C'est sur l'île que le gros morceau de l'épisode se déroule  : Notlocke attaque le temple, le détruit et tue quelques figurants. Dans les flash-sideways, Sayid se rend compte qu'il est et restera un assassin alors qu'il retrouve Nadia.

Cet épisode a beaucoup divisé les fans pour les avis que j'ai pu lire. Il y a ceux qui l'ont trouvé jubilatoire et riche en action, et d'autres qui restent dubitatifs face à la direction que prend la série et ont été déçu de l'épisode. Je fais partie de la deuxième catégorie, parce que je ne porte pas ce genre d'épisodes de Lost dans mon coeur : tout se bouscule, les personnages passent d'un endroit à l'autre et le résultat donne franchement un goût médiocre parce qu'il y a trop de choses à traiter avec un trop de plein de personnages qui, saisons après saisons, perdent grandement de leur intérêt alors que la série se veut character-driven.

Faisons un peu le tour : es remises en questions éthiques plus faciles tu meurs de Sayid sur la nature de ses actions (trop manichéen), l'arrivée de Notlocke au Temple, la confrontation (abrégée) de Claire et Kate au sujet d'Aaron, Sun qui cherche encore et encore son mari (on a pitié pour elle, un peu), Dogen qui nous parle de la mort de son fils, et en même temps les flash-sideways qui viennent rendre l'épisode encore plus brouillon... Mais c'est la première fois qu'on voit un rapport entre ce qui se passe dans ceux-ci et ce qui se passe sur l'île entre Sayid et Notlocke, donc réjouissons-nous (ou pas, let's wait). Donc finalement c'est un épisode d'action, oui, qui fait bouger les choses mais qui n'amène aucune révélation majeure.

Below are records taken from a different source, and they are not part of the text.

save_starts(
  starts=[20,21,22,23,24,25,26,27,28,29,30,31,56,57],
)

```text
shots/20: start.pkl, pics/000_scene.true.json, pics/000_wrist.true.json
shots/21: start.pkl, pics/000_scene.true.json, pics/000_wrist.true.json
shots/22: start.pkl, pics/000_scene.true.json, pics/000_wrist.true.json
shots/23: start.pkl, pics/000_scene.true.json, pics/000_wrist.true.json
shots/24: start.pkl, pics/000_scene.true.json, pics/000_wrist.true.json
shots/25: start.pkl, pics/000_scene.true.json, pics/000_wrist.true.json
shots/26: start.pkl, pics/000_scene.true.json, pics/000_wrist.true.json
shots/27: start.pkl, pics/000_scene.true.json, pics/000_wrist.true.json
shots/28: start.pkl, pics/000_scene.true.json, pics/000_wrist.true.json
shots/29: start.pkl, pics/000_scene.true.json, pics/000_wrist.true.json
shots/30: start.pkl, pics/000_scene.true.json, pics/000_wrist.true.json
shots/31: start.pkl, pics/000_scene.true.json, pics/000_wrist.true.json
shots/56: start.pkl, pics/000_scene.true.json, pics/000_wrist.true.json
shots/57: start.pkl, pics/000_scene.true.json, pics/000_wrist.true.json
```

Je préfère davantage les épisodes qui se concentrent sur un seul personnage de Lost, plus riches en sens, mieux écrits et justes. D'ailleurs, il manque vraiment un personnage comme Desmond -qui est mon petit favori et de loin- parce que cet épisode réunissait les personnages initiaux de Lost qui, comme je l'ai dit, n'ont plus aucun intérêt pour la plupart. Même Notlocke ne fait que multiplier les ficelles manichéennes de la série, chose qui me gêne beaucoup parce qu'un combat entre bien et mal, ça ne m'intéresserait pas du tout. Lost a le potentiel pour faire bien mieux, quand on sait qu'elle nous a réservés des épisodes grandioses comme The Constant. Cette semaine, on nage dans du divertissement pop-corn improvisé et mal écrit, le résultat est nettement moins convaincant.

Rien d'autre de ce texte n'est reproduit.